Nach pharmakologischen Gesichtspunkten
- Pharmakologisch lässt sich zunächst die von Rawlins vorgeschlagene
Einteilung in vorhersehbare und unvorhersehbare Reaktionen anwenden.
Vorhersehbare unerwünschte Reaktionen lassen sich in dieser Klassifizierung
anhand bekannter Daten des Arzneistoffs und/oder des Patienten mit einer
hohen Wahrscheinlichkeit voraussehen.
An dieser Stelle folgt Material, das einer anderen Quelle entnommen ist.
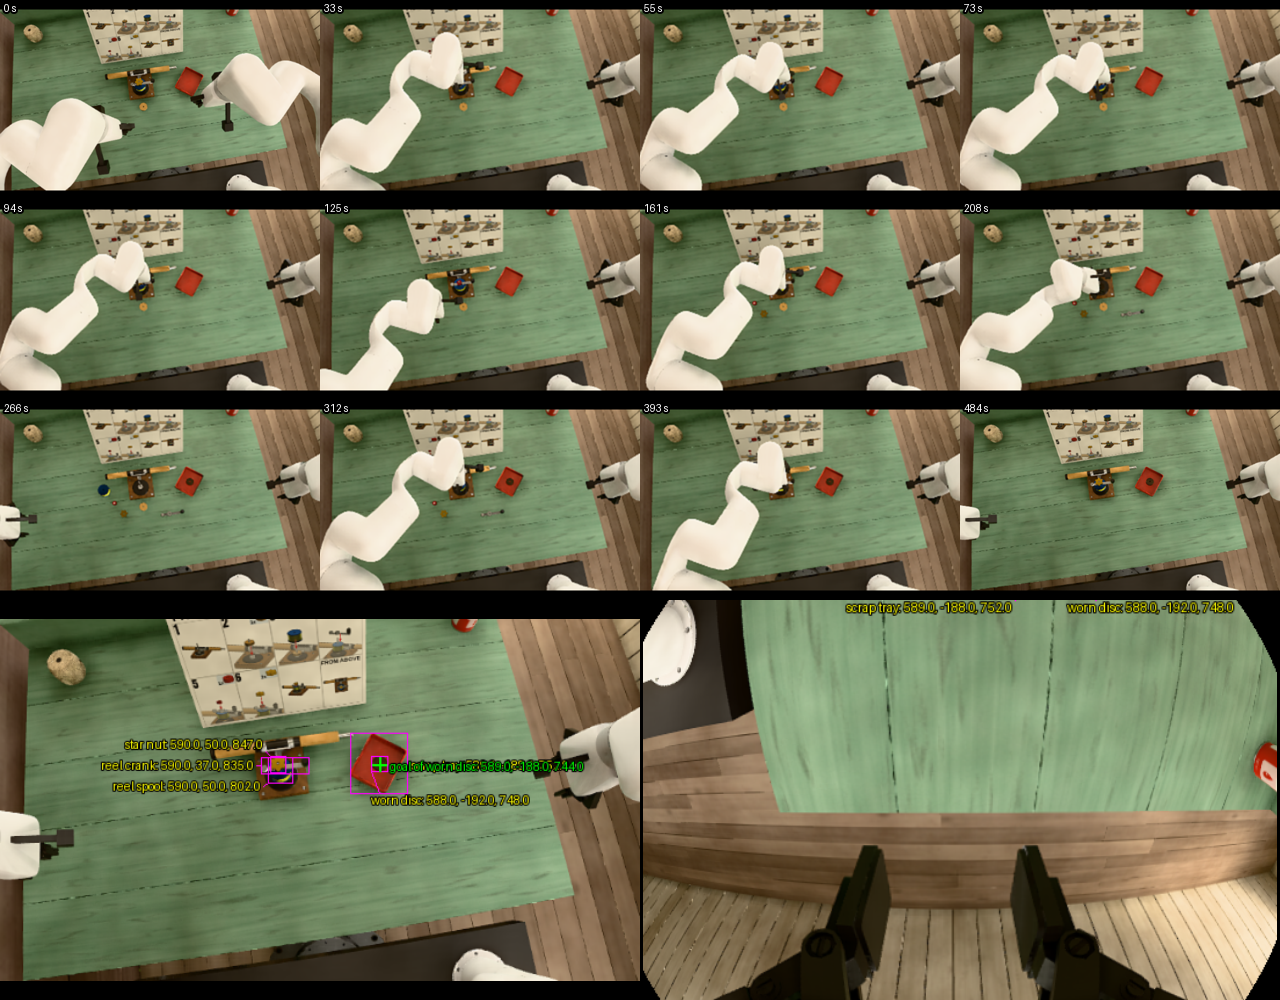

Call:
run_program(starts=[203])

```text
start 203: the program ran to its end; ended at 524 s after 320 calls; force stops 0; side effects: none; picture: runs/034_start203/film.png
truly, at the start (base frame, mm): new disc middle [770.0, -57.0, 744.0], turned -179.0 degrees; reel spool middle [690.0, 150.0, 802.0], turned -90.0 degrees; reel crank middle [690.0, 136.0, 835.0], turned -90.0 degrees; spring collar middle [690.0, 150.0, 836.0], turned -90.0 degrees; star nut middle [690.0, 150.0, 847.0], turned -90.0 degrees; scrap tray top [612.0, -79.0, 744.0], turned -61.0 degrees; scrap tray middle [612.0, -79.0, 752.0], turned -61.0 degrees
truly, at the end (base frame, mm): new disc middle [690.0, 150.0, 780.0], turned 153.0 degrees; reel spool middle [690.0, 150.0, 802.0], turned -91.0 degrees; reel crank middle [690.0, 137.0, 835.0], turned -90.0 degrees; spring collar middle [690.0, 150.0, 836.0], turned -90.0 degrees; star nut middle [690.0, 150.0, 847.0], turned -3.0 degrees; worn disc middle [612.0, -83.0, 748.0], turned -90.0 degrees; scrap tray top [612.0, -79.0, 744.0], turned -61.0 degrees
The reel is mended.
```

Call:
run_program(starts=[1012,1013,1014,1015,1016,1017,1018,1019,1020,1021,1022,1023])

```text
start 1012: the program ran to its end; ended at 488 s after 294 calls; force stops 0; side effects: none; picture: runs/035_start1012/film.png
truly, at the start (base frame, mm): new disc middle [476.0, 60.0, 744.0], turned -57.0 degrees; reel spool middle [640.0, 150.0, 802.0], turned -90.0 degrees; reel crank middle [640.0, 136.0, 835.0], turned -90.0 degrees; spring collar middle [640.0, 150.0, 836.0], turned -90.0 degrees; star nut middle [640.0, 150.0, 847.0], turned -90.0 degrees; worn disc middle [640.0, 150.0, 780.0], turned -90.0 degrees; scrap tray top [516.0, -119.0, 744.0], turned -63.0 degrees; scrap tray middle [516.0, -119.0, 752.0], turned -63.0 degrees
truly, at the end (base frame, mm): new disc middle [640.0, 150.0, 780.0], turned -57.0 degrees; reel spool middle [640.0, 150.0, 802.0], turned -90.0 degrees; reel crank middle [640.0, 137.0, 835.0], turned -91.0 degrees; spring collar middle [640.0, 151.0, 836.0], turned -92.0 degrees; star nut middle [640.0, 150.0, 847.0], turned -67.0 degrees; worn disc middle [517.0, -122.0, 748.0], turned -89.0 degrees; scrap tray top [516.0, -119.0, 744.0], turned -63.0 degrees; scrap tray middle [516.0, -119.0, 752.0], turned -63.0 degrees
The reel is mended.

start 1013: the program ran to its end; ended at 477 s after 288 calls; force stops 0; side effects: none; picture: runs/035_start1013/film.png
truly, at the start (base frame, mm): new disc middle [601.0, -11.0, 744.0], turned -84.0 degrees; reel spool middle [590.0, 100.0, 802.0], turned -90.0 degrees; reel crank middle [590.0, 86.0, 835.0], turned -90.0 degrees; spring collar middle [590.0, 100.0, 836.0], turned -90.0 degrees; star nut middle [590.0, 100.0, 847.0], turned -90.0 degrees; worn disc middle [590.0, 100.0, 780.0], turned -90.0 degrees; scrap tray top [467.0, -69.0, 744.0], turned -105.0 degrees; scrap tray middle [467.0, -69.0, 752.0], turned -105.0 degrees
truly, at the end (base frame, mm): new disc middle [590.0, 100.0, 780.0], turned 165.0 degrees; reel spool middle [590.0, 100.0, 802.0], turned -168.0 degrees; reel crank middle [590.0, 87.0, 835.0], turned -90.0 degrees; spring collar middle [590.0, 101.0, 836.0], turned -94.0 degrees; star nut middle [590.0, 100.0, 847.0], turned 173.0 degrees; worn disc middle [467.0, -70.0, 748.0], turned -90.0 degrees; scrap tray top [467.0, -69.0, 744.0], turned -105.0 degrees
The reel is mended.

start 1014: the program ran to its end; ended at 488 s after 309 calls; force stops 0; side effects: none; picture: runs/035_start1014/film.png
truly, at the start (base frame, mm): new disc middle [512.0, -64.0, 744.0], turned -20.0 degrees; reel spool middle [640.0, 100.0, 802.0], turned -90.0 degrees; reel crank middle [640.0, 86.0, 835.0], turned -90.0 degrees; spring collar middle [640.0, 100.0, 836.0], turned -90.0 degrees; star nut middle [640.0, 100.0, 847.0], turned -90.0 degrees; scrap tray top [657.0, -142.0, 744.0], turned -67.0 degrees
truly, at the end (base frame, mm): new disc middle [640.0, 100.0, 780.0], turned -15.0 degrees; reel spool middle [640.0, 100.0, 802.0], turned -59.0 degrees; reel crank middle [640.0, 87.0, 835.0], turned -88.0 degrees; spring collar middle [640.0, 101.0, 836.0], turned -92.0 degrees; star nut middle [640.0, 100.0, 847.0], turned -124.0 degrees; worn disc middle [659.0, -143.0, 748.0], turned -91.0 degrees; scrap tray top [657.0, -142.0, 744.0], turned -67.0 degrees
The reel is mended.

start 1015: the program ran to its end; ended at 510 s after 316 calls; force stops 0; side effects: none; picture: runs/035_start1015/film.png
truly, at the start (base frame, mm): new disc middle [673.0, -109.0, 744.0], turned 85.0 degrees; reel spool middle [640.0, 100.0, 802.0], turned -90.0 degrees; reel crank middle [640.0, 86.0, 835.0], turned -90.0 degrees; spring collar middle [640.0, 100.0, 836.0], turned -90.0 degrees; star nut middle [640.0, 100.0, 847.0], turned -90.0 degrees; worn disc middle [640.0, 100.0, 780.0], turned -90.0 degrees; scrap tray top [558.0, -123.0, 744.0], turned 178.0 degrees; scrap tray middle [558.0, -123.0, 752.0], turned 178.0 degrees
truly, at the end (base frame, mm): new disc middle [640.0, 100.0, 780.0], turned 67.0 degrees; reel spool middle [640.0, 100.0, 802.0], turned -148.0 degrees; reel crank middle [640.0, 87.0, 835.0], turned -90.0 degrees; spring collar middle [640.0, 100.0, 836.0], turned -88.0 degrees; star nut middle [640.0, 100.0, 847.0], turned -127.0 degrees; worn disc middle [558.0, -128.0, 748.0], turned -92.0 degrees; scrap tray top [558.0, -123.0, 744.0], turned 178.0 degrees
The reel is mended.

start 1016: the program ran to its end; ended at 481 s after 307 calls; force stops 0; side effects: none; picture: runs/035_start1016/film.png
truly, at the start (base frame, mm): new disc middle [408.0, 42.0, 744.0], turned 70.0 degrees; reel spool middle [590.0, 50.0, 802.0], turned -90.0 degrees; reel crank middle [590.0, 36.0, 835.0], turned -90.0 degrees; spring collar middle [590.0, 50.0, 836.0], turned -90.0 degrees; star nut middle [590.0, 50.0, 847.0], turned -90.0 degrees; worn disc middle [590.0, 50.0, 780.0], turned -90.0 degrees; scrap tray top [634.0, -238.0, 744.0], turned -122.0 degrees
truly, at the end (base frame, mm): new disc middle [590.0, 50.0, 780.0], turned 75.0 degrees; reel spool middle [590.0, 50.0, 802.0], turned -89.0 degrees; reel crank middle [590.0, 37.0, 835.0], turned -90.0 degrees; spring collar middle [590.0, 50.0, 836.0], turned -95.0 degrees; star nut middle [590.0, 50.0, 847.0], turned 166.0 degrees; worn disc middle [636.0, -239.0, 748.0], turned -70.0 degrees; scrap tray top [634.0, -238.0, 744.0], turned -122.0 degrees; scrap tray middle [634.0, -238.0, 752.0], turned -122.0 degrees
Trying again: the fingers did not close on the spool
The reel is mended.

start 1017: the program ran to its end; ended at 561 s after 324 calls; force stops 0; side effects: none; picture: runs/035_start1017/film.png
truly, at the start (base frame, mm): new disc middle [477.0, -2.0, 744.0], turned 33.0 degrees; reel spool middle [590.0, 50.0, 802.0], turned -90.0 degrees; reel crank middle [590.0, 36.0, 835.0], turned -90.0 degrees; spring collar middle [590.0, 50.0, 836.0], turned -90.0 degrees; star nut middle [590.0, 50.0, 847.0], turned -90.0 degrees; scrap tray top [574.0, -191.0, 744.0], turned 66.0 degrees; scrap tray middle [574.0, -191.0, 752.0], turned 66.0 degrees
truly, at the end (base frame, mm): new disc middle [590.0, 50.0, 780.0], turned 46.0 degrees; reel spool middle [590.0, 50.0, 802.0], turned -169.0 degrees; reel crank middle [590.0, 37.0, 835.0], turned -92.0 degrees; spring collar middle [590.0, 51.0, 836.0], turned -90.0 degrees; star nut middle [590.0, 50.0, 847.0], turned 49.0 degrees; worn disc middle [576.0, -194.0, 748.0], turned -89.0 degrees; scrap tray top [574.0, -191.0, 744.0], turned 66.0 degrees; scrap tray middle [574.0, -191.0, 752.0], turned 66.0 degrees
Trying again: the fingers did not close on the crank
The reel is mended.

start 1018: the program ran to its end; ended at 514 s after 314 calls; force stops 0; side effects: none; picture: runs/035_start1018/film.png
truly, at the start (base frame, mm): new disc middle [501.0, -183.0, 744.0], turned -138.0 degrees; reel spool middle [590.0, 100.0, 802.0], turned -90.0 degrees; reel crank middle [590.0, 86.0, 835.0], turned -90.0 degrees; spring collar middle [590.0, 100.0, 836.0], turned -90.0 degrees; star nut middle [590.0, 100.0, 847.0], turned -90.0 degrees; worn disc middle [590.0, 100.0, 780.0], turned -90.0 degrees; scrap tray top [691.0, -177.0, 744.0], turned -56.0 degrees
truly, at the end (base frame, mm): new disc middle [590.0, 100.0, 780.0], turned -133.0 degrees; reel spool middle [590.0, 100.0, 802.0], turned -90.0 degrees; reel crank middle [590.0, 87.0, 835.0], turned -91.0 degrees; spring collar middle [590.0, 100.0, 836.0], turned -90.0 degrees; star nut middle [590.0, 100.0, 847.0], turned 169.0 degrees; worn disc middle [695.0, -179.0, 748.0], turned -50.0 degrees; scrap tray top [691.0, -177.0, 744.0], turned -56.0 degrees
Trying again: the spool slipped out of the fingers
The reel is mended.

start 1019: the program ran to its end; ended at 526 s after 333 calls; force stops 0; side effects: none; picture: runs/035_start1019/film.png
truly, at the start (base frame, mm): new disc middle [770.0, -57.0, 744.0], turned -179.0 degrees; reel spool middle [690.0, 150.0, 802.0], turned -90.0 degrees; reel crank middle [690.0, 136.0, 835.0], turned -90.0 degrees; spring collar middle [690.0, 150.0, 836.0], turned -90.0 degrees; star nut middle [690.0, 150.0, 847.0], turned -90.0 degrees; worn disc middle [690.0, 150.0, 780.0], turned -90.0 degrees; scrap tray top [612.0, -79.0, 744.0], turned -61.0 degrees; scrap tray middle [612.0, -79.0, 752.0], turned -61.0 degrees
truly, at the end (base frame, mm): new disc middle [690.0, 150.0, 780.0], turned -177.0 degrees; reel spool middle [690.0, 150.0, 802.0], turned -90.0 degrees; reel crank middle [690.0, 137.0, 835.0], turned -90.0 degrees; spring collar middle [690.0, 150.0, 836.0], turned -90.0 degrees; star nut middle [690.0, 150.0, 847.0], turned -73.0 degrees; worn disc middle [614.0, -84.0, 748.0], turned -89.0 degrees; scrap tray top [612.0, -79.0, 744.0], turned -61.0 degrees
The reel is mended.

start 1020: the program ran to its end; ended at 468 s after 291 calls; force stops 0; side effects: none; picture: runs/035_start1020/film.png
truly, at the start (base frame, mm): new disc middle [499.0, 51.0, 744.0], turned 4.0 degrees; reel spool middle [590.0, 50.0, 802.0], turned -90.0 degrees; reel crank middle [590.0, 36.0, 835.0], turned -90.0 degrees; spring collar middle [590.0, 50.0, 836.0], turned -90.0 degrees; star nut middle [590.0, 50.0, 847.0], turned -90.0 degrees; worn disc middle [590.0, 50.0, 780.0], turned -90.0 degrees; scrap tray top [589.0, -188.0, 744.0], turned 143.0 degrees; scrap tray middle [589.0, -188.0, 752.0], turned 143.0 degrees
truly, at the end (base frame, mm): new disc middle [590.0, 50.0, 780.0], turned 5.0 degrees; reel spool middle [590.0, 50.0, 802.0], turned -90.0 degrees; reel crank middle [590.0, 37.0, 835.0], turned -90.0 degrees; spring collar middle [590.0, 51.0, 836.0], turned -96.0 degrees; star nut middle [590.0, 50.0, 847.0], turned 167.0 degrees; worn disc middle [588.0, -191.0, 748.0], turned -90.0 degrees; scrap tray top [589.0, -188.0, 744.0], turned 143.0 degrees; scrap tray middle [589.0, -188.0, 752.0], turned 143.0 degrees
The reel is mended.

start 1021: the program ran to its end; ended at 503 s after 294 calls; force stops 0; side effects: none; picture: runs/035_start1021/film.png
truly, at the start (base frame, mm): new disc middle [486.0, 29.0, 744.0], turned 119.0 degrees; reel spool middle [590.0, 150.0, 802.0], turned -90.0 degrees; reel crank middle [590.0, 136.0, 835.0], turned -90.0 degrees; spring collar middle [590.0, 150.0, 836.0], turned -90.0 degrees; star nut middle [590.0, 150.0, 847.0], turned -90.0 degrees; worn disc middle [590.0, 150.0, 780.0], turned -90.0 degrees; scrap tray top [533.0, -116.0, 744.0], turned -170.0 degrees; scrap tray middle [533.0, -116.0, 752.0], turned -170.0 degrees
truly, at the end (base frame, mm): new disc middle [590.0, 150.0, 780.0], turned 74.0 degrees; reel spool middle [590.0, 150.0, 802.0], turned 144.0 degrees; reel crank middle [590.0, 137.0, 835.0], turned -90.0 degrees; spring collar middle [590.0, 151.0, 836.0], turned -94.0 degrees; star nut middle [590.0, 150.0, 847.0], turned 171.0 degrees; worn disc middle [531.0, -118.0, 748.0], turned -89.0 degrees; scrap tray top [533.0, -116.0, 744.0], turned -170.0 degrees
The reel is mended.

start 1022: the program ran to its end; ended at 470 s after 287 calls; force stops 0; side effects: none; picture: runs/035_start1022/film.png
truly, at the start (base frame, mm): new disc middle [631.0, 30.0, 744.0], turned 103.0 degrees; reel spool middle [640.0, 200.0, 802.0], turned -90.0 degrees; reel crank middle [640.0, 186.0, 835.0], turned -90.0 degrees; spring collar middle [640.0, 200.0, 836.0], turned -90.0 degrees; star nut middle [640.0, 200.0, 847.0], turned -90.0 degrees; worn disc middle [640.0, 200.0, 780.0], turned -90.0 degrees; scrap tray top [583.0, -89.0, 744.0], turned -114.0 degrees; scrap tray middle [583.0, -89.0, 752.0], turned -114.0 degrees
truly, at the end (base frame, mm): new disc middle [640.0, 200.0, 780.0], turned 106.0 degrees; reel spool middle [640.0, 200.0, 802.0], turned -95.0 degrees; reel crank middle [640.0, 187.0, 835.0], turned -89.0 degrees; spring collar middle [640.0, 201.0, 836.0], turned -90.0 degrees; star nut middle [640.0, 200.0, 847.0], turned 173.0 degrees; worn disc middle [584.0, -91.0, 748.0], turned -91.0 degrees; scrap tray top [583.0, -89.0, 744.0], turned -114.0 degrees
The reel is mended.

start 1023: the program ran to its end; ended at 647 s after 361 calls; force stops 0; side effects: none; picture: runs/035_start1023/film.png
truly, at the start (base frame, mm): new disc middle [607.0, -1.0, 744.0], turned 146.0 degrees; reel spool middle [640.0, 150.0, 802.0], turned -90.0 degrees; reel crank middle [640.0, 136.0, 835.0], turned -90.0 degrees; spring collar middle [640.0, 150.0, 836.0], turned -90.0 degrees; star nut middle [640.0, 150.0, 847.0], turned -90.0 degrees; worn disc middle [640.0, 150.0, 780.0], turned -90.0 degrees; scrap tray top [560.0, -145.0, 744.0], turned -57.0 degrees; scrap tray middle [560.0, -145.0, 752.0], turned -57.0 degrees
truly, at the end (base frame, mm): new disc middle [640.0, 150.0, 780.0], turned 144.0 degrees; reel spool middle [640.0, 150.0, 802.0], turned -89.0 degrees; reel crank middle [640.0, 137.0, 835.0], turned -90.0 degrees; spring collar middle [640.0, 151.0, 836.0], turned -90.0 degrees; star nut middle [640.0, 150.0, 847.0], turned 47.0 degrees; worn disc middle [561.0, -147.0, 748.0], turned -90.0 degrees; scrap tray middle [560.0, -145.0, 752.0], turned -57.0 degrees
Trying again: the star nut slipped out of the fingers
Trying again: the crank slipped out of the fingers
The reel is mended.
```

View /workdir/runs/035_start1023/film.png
Unvorhersehbare Reaktionen hingegen
sind nicht durch ein Vorwissen gedeckt, treten also per se erst einmal
(scheinbar) zufällig auf.
- Zu den vorhersehbaren Reaktionen zählen somit insbesondere toxische
Wirkungen, aus dem Wirkmechanismus begründbare pharmakologische
Nebenwirkungen, Interaktionen mit anderen Arzneistoffen, Lebensmitteln etc.,
sowie bekannte genetische Faktoren des Patienten. Allergische Reaktionen
sind hingegen ebenso unvorhersehbare Effekte, wie unbekannte genetische
Faktoren des Patienten hierzu gerechnet werden.
- Neben dieser Einteilung in nur zwei Klassen, wird auch eine Einteilung in
die folgende vier Kategorien verwendet:
- Typ-A-Reaktionen ("augmented", "accentuated")
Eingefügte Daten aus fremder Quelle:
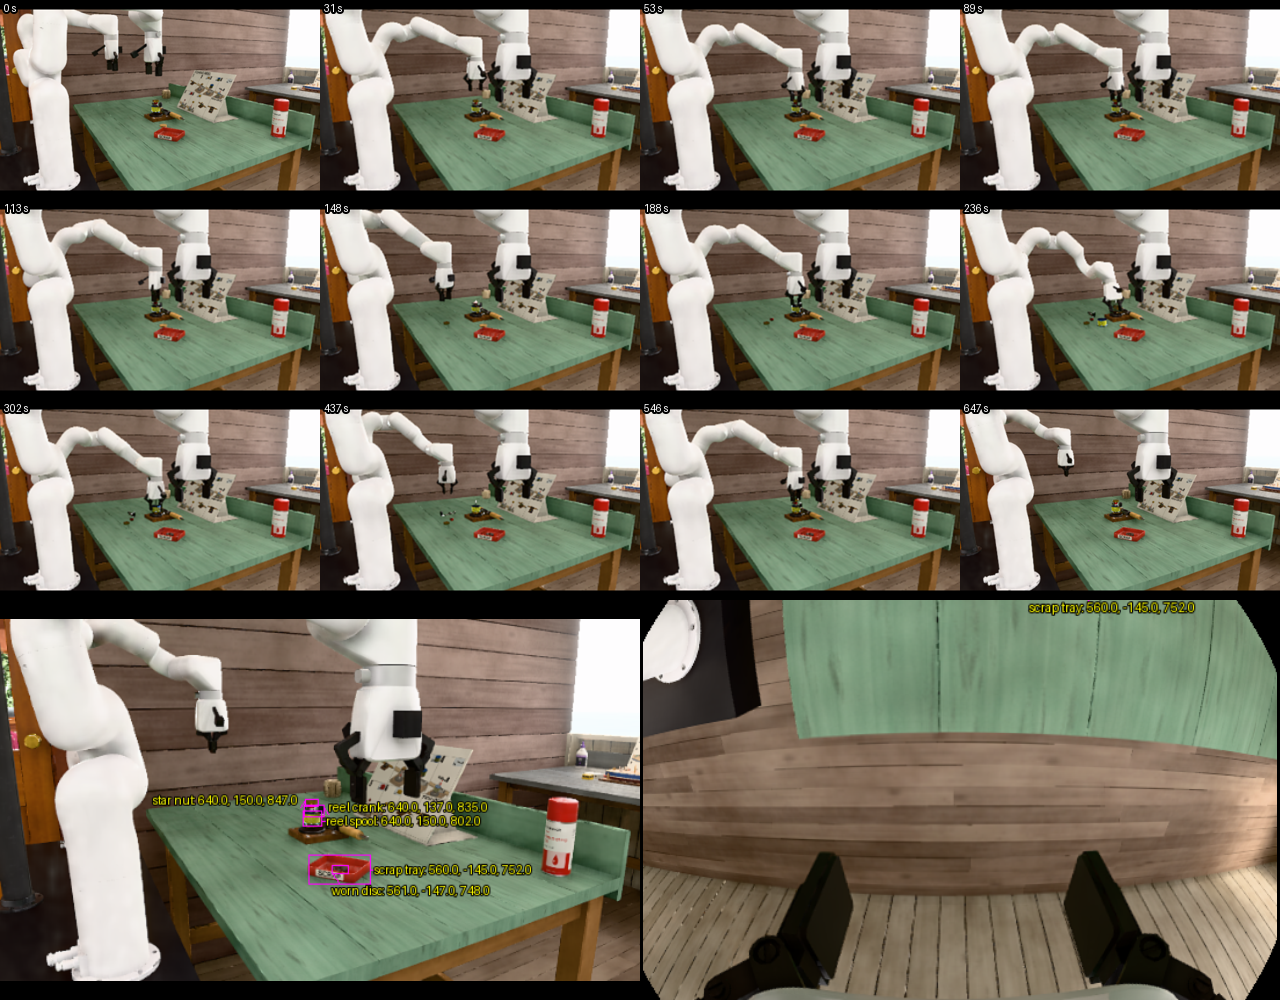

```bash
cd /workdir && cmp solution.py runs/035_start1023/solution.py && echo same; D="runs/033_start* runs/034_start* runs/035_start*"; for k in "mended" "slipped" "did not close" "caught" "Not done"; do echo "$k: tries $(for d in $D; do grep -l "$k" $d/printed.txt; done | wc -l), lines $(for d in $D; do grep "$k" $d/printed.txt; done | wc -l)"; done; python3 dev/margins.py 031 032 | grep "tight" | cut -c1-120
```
- Als Typ-A-Reaktionen werden solche unerwünschten
Arzneimittelwirkungen bezeichnet, die im Rahmen der bekannten pharmakologischen
Wirkungsmechanismen des Arzneimittels auftreten. Sie sind
vorhersehbar und meist bereits vor der Markteinführung ausreichend
bekannt.
- Etwa 60 - 80 % aller unerwünschten Arzneimittelwirkungen sind
diesem Typ zurechenbar.
- Typ-A-Reaktionen treten dann auf, wenn die applizierte
Arzneistoffdosis für den individuellen Patienten zu hoch ist, also
eine (individuelle) Überdosierung vorliegt (s.o.).
- Typ-B-Reaktionen ("bizarre")
- Als Typ-B-Reaktionen bezeichnet man solche unerwünschten
Arzneimittelwirkungen, die im Rahmen von
Hypersensitivitätsreaktionen, also z.B. Allergie, Pseudoallergie
oder Idiosynkrasie, auftreten. Sie können gegen den Arzneistoff
oder einen der enthaltenen Hilfsstoffe gerichtet sein und sind
normalerweise nicht vorhersehbar.
- Etwa 10 - 20 % der auftretenden unerwünschten
Arzneimittelwirkungen sind den Typ-B-Reaktionen zuzuordnen.
- Typ-B-Reaktionen fallen zum großen Teil unter die alternative
Definition als Arzneimittelallergie.
- Typ-C-Reaktionen ("chronic")
- Als Typ-C-Reaktionen werden solche unerwünschten
Arzneimittelwirkungen bezeichnet, die erst im Rahmen einer
Langzeitanwendung in Erscheinung treten, also z.B.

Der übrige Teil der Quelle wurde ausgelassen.